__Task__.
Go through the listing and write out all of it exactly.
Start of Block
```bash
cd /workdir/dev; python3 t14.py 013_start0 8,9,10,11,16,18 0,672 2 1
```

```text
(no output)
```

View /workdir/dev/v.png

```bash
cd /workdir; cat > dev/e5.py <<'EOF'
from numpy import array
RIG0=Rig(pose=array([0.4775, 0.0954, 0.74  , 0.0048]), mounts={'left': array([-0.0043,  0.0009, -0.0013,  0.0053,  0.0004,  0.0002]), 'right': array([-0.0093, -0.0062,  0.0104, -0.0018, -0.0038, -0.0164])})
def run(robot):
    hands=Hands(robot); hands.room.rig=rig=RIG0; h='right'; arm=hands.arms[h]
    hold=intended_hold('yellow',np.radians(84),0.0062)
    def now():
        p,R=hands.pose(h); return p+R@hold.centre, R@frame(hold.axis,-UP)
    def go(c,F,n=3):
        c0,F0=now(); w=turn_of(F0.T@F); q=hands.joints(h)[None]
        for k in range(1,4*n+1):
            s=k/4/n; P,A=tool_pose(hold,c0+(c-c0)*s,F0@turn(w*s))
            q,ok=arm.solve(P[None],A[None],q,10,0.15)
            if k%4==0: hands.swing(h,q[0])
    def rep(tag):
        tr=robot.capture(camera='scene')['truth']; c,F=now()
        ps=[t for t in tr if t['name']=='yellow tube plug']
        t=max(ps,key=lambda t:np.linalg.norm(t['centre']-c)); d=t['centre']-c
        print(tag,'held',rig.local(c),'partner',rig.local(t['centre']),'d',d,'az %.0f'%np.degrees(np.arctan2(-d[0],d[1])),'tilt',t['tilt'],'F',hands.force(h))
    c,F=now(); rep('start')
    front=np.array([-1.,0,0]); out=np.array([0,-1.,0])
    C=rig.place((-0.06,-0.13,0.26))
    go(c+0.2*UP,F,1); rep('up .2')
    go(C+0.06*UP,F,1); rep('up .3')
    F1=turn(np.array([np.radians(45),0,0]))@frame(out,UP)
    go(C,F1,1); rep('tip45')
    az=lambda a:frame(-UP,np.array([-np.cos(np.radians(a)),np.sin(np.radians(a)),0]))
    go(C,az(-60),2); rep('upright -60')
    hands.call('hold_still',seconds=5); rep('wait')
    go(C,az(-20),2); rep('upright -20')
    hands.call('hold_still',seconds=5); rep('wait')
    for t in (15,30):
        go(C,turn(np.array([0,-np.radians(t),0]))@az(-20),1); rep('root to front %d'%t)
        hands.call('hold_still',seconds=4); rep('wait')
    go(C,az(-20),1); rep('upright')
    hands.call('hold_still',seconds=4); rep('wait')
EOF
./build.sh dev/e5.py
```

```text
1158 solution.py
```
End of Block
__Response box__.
```bash
cd /workdir/dev; python3 t14.py 013_start0 8,9,10,11,16,18 0,672 2 1
```

```text
(no output)
```

View /workdir/dev/v.png

```bash
cd /workdir; cat > dev/e5.py <<'EOF'
from numpy import array
RIG0=Rig(pose=array([0.4775, 0.0954, 0.74  , 0.0048]), mounts={'left': array([-0.0043,  0.0009, -0.0013,  0.0053,  0.0004,  0.0002]), 'right': array([-0.0093, -0.0062,  0.0104, -0.0018, -0.0038, -0.0164])})
def run(robot):
    hands=Hands(robot); hands.room.rig=rig=RIG0; h='right'; arm=hands.arms[h]
    hold=intended_hold('yellow',np.radians(84),0.0062)
    def now():
        p,R=hands.pose(h); return p+R@hold.centre, R@frame(hold.axis,-UP)
    def go(c,F,n=3):
        c0,F0=now(); w=turn_of(F0.T@F); q=hands.joints(h)[None]
        for k in range(1,4*n+1):
            s=k/4/n; P,A=tool_pose(hold,c0+(c-c0)*s,F0@turn(w*s))
            q,ok=arm.solve(P[None],A[None],q,10,0.15)
            if k%4==0: hands.swing(h,q[0])
    def rep(tag):
        tr=robot.capture(camera='scene')['truth']; c,F=now()
        ps=[t for t in tr if t['name']=='yellow tube plug']
        t=max(ps,key=lambda t:np.linalg.norm(t['centre']-c)); d=t['centre']-c
        print(tag,'held',rig.local(c),'partner',rig.local(t['centre']),'d',d,'az %.0f'%np.degrees(np.arctan2(-d[0],d[1])),'tilt',t['tilt'],'F',hands.force(h))
    c,F=now(); rep('start')
    front=np.array([-1.,0,0]); out=np.array([0,-1.,0])
    C=rig.place((-0.06,-0.13,0.26))
    go(c+0.2*UP,F,1); rep('up .2')
    go(C+0.06*UP,F,1); rep('up .3')
    F1=turn(np.array([np.radians(45),0,0]))@frame(out,UP)
    go(C,F1,1); rep('tip45')
    az=lambda a:frame(-UP,np.array([-np.cos(np.radians(a)),np.sin(np.radians(a)),0]))
    go(C,az(-60),2); rep('upright -60')
    hands.call('hold_still',seconds=5); rep('wait')
    go(C,az(-20),2); rep('upright -20')
    hands.call('hold_still',seconds=5); rep('wait')
    for t in (15,30):
        go(C,turn(np.array([0,-np.radians(t),0]))@az(-20),1); rep('root to front %d'%t)
        hands.call('hold_still',seconds=4); rep('wait')
    go(C,az(-20),1); rep('upright')
    hands.call('hold_still',seconds=4); rep('wait')
EOF
./build.sh dev/e5.py
```

```text
1158 solution.py
```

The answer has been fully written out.